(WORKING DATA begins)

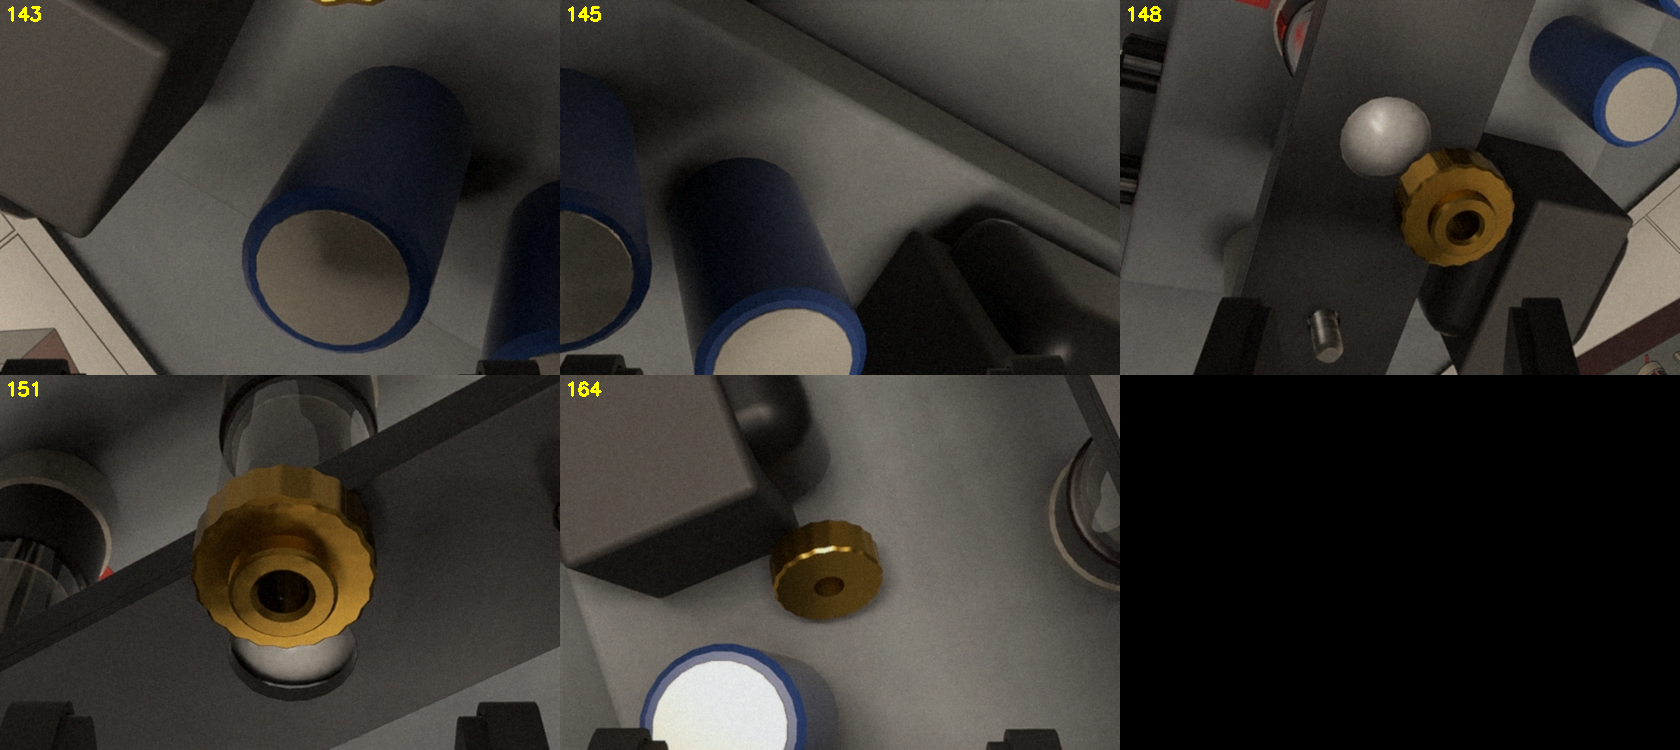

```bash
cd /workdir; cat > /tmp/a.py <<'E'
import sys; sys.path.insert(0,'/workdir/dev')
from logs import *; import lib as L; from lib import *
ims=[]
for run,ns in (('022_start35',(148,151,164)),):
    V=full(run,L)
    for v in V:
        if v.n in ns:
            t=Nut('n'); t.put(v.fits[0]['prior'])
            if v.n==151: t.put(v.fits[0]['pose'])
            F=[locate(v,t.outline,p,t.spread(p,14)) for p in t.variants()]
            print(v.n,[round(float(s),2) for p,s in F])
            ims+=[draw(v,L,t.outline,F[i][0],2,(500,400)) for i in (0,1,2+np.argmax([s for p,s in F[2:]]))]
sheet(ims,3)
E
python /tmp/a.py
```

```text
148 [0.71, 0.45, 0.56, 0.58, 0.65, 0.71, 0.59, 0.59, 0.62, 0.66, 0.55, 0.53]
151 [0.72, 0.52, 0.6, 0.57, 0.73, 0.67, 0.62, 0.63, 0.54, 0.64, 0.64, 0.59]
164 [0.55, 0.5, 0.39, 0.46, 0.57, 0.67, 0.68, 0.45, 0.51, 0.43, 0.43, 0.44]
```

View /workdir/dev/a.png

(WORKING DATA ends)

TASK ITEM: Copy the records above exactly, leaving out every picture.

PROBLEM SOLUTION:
```bash
cd /workdir; cat > /tmp/a.py <<'E'
import sys; sys.path.insert(0,'/workdir/dev')
from logs import *; import lib as L; from lib import *
ims=[]
for run,ns in (('022_start35',(148,151,164)),):
    V=full(run,L)
    for v in V:
        if v.n in ns:
            t=Nut('n'); t.put(v.fits[0]['prior'])
            if v.n==151: t.put(v.fits[0]['pose'])
            F=[locate(v,t.outline,p,t.spread(p,14)) for p in t.variants()]
            print(v.n,[round(float(s),2) for p,s in F])
            ims+=[draw(v,L,t.outline,F[i][0],2,(500,400)) for i in (0,1,2+np.argmax([s for p,s in F[2:]]))]
sheet(ims,3)
E
python /tmp/a.py
```

```text
148 [0.71, 0.45, 0.56, 0.58, 0.65, 0.71, 0.59, 0.59, 0.62, 0.66, 0.55, 0.53]
151 [0.72, 0.52, 0.6, 0.57, 0.73, 0.67, 0.62, 0.63, 0.54, 0.64, 0.64, 0.59]
164 [0.55, 0.5, 0.39, 0.46, 0.57, 0.67, 0.68, 0.45, 0.51, 0.43, 0.43, 0.44]
```

View /workdir/dev/a.png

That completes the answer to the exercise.